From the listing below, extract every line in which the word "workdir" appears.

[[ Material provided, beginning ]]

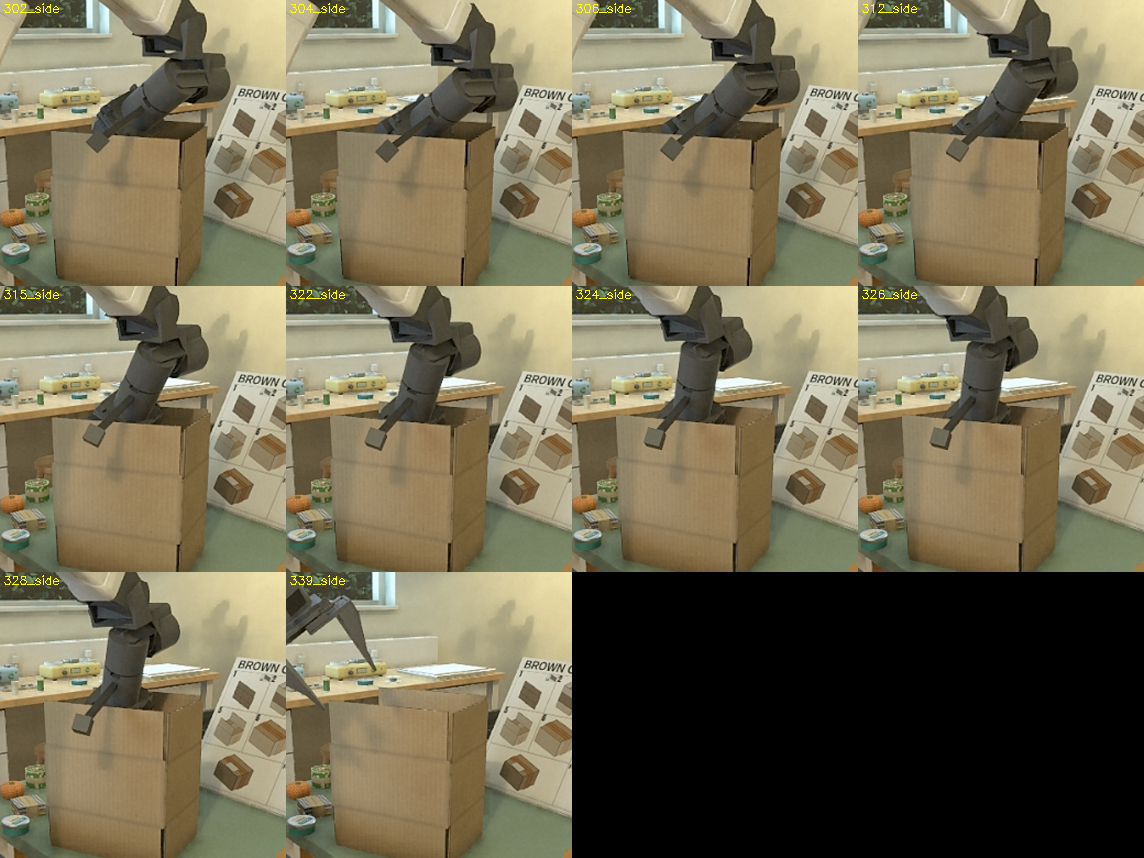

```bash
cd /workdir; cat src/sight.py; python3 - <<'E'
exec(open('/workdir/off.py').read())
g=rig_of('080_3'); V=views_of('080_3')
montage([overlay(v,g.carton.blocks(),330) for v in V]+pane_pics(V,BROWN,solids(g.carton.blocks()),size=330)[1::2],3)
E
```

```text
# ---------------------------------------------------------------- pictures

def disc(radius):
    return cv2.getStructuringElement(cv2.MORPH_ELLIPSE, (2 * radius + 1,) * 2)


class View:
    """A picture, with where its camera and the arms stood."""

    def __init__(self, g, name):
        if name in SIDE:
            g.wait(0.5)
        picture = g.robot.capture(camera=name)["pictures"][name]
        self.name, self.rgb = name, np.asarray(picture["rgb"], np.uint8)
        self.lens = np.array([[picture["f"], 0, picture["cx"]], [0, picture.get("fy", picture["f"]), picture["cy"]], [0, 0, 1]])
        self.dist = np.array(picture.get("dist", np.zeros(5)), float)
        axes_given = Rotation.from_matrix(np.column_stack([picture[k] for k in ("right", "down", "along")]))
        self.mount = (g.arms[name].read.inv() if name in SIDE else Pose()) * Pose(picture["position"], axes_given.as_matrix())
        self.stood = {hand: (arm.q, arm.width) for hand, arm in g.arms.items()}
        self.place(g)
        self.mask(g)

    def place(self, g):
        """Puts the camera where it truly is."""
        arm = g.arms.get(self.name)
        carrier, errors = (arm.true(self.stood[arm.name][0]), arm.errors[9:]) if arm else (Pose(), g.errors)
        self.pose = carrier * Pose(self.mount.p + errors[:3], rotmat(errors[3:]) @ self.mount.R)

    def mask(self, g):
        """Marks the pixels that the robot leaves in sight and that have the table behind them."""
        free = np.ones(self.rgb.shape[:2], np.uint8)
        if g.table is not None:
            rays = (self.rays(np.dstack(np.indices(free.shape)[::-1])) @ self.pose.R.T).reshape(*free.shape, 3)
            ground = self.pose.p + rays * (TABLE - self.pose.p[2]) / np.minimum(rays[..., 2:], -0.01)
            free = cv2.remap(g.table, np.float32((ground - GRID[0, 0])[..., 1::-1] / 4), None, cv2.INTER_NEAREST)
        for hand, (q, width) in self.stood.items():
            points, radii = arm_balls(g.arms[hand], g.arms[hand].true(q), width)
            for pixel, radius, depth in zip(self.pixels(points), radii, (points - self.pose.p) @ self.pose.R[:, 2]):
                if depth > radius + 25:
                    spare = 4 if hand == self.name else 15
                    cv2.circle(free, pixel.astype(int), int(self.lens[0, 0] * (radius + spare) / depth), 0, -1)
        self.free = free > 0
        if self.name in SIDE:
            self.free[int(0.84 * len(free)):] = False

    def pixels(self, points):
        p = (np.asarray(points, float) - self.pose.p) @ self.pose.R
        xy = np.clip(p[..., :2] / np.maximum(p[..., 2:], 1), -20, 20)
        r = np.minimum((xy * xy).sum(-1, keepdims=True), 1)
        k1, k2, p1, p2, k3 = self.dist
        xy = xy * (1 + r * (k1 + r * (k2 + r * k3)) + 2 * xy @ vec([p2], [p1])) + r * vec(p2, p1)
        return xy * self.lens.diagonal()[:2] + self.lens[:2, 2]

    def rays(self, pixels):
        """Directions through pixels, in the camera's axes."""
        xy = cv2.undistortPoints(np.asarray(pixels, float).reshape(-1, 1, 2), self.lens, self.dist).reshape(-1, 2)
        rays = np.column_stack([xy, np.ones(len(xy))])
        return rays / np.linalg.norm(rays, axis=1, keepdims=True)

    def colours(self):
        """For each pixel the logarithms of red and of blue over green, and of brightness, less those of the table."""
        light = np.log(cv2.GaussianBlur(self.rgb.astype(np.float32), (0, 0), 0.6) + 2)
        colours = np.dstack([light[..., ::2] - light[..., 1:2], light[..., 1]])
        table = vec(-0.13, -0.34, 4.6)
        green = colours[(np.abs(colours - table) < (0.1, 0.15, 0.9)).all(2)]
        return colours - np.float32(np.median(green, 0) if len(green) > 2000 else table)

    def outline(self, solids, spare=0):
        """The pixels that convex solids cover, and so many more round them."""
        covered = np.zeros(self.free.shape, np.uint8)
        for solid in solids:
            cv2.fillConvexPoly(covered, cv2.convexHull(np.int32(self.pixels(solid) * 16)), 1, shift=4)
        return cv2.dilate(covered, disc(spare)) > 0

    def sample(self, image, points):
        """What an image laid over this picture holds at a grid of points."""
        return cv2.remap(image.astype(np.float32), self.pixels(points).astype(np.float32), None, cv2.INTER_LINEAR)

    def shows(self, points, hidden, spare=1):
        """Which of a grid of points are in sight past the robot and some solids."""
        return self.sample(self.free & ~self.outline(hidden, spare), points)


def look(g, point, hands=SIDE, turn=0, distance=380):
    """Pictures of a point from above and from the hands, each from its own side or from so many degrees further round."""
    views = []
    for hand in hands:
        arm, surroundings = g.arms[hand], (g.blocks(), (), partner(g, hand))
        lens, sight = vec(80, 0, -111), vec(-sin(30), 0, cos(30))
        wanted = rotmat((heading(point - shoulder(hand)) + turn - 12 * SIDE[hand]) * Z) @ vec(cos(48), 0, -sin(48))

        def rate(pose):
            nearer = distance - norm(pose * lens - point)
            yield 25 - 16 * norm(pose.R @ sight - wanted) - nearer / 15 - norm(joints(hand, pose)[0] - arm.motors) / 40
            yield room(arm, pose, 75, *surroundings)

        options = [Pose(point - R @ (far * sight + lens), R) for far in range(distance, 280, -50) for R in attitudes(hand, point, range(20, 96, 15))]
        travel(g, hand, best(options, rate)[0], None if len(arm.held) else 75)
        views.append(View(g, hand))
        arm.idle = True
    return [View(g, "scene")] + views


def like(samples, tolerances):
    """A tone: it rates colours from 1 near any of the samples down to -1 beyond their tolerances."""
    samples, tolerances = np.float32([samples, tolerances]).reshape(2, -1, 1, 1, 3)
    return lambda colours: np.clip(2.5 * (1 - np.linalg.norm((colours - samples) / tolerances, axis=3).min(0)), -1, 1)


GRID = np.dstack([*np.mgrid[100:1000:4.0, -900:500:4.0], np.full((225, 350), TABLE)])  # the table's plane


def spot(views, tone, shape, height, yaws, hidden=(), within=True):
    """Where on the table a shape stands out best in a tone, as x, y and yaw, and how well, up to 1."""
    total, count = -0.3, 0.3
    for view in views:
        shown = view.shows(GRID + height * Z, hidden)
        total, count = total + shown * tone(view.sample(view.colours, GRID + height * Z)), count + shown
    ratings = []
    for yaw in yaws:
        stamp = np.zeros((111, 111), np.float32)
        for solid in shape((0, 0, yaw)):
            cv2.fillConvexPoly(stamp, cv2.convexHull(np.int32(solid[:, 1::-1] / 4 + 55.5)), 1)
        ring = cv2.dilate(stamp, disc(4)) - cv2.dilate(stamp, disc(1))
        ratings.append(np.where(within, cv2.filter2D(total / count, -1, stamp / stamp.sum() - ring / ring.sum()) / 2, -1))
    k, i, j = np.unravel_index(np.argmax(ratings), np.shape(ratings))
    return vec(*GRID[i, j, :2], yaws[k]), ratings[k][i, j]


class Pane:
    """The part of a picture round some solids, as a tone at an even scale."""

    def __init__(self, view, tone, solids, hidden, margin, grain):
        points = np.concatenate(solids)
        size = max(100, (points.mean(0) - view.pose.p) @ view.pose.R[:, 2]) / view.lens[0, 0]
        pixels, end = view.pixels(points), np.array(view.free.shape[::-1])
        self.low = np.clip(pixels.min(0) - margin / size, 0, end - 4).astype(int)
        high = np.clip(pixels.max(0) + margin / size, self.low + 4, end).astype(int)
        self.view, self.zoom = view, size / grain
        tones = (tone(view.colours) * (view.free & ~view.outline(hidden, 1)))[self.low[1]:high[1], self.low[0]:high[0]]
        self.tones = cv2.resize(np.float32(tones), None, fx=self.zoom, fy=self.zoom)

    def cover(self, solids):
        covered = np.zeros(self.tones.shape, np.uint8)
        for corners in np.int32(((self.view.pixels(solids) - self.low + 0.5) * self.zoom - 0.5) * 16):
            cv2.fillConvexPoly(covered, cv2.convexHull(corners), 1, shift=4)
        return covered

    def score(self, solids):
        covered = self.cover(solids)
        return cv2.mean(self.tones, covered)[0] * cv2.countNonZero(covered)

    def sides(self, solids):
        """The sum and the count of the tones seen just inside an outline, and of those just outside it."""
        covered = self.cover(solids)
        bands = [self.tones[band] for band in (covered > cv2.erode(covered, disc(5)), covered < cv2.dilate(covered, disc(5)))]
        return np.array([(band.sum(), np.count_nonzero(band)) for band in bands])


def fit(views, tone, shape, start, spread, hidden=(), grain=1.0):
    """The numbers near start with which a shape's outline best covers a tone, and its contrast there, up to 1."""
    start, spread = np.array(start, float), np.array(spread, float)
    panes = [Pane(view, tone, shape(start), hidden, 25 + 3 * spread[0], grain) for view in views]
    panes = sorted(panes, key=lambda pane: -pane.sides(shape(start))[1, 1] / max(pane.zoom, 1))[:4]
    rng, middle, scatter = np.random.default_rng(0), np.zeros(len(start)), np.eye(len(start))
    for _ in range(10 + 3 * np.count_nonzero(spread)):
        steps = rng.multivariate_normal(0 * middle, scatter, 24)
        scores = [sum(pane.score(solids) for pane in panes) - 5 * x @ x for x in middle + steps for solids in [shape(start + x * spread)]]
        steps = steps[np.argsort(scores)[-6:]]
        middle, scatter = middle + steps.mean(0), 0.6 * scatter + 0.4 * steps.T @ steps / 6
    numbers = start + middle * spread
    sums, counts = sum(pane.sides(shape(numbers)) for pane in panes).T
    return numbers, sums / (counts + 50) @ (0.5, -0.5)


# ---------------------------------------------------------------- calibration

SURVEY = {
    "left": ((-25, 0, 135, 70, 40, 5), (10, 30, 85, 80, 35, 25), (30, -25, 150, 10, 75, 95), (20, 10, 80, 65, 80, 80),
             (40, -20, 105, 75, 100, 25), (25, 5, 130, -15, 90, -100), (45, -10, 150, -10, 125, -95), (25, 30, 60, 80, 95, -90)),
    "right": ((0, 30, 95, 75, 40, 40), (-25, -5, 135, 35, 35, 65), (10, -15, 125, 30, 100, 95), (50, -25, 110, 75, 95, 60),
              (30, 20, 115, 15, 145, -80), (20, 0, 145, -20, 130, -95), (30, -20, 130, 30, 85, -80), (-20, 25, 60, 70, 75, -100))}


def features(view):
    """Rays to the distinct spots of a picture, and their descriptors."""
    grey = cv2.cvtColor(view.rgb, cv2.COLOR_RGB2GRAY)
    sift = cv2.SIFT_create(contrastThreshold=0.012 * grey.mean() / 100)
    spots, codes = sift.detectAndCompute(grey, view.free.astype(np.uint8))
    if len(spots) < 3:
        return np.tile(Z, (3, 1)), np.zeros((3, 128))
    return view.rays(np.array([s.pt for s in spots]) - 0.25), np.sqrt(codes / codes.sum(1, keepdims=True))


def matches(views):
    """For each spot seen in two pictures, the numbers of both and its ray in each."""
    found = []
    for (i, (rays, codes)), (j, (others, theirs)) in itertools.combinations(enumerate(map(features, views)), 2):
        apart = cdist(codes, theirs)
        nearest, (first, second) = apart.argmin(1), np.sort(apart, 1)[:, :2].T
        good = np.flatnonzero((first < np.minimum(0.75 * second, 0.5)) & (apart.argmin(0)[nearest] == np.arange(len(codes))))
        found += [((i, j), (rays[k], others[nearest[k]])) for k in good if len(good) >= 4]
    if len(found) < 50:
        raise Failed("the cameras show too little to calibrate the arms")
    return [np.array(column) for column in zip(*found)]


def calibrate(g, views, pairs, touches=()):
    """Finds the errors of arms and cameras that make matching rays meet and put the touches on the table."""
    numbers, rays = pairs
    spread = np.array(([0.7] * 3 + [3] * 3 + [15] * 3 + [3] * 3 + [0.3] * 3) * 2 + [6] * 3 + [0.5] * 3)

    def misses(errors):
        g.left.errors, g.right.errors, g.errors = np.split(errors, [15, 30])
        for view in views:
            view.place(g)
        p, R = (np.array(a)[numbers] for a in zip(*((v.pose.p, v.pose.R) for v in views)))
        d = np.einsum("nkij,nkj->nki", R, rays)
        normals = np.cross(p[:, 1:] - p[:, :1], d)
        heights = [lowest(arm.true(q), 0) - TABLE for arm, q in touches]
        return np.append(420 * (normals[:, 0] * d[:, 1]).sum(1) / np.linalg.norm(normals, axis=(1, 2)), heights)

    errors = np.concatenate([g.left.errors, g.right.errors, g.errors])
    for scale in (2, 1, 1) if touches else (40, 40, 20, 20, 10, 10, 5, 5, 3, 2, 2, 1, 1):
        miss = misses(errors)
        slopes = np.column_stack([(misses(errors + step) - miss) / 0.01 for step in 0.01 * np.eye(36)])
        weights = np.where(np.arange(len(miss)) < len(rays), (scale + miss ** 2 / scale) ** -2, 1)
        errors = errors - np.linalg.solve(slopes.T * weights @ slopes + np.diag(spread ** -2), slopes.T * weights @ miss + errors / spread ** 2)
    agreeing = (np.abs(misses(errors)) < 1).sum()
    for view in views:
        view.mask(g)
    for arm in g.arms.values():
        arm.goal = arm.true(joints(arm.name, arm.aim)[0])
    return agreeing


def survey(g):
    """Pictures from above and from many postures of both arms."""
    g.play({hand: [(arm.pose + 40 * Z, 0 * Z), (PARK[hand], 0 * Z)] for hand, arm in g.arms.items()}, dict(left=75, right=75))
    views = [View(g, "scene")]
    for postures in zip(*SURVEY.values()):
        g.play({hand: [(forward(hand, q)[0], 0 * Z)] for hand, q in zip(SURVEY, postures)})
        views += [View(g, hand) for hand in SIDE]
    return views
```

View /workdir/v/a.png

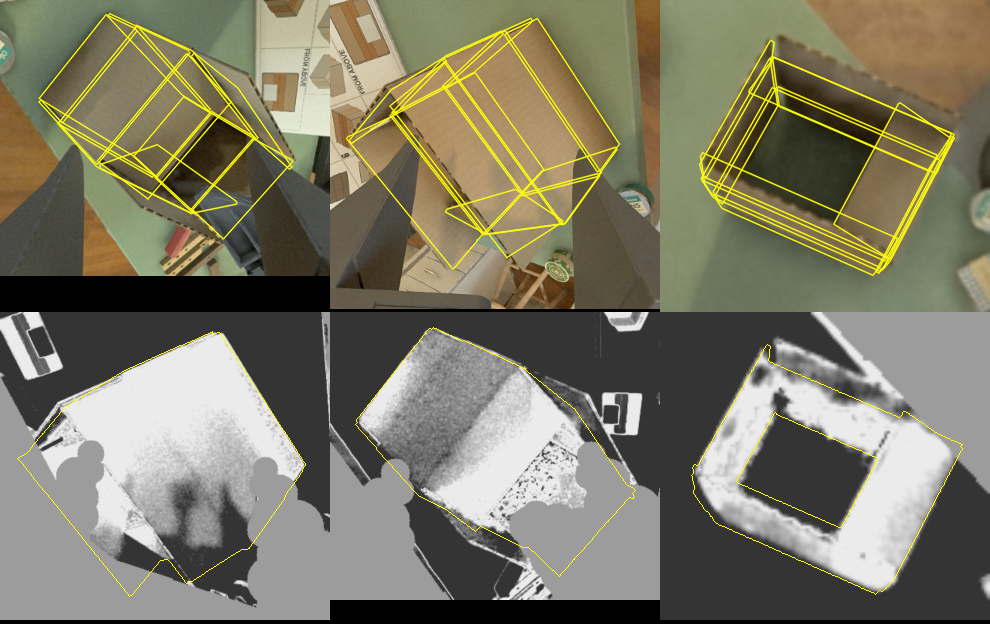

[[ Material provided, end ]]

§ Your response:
cd /workdir; cat src/sight.py; python3 - <<'E'
exec(open('/workdir/off.py').read())
View /workdir/v/a.png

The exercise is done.